November 19, 2010 / 6:41 PM / 9 years ago

UPDATE 1-U.S. natgas rig count falls 19 to 936-Baker Hughes

 * Gas drilling rig count slips, fourth time in six weeks
 * Horizontal rig count drops for second straight week
 (Adds price reaction, details, background)
 NEW YORK, Nov 19 (Reuters) - The number of rigs drilling
for natural gas in the United States slid by 19 this week to
936, according to a report on Friday by oil services firm Baker
Hughes in Houston.
 The gas-directed rig count, which has fallen four times in
the last six weeks, hit 992 in mid-August, its highest level
since February 2009 when there were 1,018 rigs drilling for
gas.
 Horizontal rigs -- the type most often used to extract oil
or gas from shale -- dropped by eight to 932, the second
straight weekly decline after hitting a record high of 943 on
Nov. 5.
 Analysts estimate that two-thirds of horizontal rigs are
drilling for natural gas, and these comprise part of the
overall rig count. The rest are drilling for oil.
 Graphic: link.reuters.com/sup34k
 Front-month U.S. natural gas futures NGc1, which were up
about 13.5 cents in the $4.43 per mmBtu area just before the
data were released at 1 p.m. EST (1800 GMT), hit an intraday
high of $4.17 after the report.
 Despite relatively low gas prices this year, gas drilling
activity has been slow to react, but recent declines,
particularly in the horizontal count may signal a shift away
from gas to more profitable oil-related projects.

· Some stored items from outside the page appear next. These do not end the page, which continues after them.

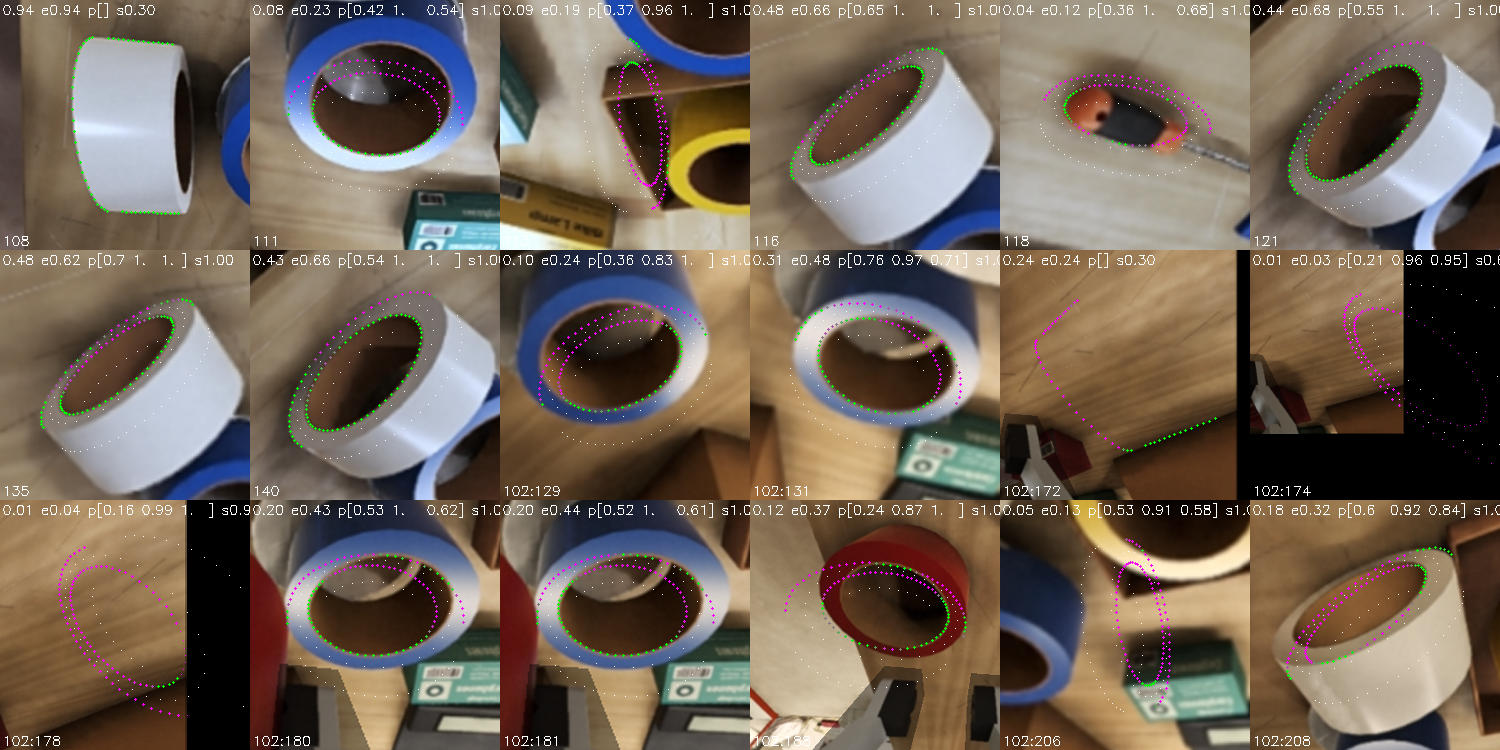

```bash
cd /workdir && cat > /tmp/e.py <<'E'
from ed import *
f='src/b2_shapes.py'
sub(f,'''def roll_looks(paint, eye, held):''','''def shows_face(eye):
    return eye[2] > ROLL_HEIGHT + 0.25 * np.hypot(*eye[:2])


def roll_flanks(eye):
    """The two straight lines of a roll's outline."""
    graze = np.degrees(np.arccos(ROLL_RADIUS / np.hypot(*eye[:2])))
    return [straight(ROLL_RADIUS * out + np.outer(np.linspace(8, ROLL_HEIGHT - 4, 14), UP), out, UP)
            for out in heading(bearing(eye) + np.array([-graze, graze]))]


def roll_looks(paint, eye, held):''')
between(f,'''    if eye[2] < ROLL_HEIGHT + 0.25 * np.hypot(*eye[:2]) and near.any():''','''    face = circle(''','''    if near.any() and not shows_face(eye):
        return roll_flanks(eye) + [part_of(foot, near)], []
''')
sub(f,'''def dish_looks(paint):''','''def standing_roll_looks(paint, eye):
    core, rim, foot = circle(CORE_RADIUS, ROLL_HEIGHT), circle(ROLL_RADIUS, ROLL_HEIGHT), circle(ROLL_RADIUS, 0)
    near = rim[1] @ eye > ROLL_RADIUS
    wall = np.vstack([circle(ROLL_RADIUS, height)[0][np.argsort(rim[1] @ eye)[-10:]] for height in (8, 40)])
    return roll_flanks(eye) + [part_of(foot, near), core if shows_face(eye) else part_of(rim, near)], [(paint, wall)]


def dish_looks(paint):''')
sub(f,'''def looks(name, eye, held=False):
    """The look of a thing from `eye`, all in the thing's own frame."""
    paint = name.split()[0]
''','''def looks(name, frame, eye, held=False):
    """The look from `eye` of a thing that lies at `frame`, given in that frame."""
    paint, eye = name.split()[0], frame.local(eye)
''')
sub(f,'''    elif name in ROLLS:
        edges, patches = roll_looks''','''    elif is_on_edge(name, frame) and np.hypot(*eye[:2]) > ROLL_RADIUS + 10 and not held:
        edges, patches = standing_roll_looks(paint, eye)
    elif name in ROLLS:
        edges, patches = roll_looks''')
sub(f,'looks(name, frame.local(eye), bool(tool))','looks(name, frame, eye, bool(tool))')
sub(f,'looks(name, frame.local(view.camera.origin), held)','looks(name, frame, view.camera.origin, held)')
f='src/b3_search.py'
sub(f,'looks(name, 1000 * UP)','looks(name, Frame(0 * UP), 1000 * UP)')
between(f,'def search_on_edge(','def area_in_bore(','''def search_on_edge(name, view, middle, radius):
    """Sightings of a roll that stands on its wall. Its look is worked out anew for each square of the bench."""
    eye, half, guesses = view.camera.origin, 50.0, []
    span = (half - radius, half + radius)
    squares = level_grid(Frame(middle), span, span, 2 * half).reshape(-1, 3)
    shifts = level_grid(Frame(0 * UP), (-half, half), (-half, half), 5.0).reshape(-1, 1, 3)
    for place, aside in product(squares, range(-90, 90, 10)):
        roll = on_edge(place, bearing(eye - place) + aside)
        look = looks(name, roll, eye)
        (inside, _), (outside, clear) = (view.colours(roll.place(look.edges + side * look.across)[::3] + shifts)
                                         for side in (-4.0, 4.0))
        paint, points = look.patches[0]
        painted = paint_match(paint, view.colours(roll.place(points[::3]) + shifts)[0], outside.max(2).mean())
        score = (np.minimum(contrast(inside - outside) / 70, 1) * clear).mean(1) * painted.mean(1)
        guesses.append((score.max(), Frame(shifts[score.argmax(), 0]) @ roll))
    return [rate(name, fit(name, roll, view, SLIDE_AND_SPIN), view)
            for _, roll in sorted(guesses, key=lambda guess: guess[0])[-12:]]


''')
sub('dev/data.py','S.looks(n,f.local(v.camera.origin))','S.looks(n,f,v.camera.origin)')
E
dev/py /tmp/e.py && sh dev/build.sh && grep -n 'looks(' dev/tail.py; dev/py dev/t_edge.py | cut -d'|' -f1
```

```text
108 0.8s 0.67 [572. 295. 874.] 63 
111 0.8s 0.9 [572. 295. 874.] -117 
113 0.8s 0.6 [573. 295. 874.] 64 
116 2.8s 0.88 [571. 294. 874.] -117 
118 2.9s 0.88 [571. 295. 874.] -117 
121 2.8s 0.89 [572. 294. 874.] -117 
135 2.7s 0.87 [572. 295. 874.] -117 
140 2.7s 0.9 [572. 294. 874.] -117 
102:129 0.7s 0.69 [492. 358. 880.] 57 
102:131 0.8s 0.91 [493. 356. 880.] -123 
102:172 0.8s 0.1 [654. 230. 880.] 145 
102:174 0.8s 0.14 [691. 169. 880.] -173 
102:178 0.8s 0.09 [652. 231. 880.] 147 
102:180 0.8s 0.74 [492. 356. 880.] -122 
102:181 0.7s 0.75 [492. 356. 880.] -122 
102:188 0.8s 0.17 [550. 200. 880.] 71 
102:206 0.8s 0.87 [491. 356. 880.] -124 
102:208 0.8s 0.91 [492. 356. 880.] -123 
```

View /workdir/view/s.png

 Some firms have said they will shift spending away from gas
due to relatively low prices, but most analysts expect no
meaningful slowdown in gas production until the second half of
2011, at the earliest.
 They said some producers may continue drilling for gas to
meet lease obligations, while others may be protected by
profitable hedges and can still produce and sell gas at prices
well above current levels.
 The gas-drilling rig count is still up 271 since bottoming
at 665 on July 17, 2009, its lowest since the 640 posted on May
3, 2002.
 While the gas rig count is 42 percent off its record peak
of 1,606 from September 2008, it stands 210 rigs, or 29
percent, above the same week last year.
 Rising output from shale gas has been the primary driver of
increased gas production in the last few years, and most
traders agree it will be difficult to tighten the gas market
unless drilling slows sharply.
 Some analysts estimate the gas rig count will have to fall
well below 850 to tighten the overall market.
 Recent estimates by the U.S. Energy Information
Administration put U.S. gas output this year at more than 22
trillion cubic feet, its highest since 1973, but next year the
EIA sees output dropping 1.2 percent.
 With gas inventories heading into winter at record highs
and production likely to remain strong into 2011, many traders
expect gas prices to remain cheap relative to oil, at least
until an improving economy boosts industrial demand, which
accounts for nearly 30 percent of U.S. gas consumption.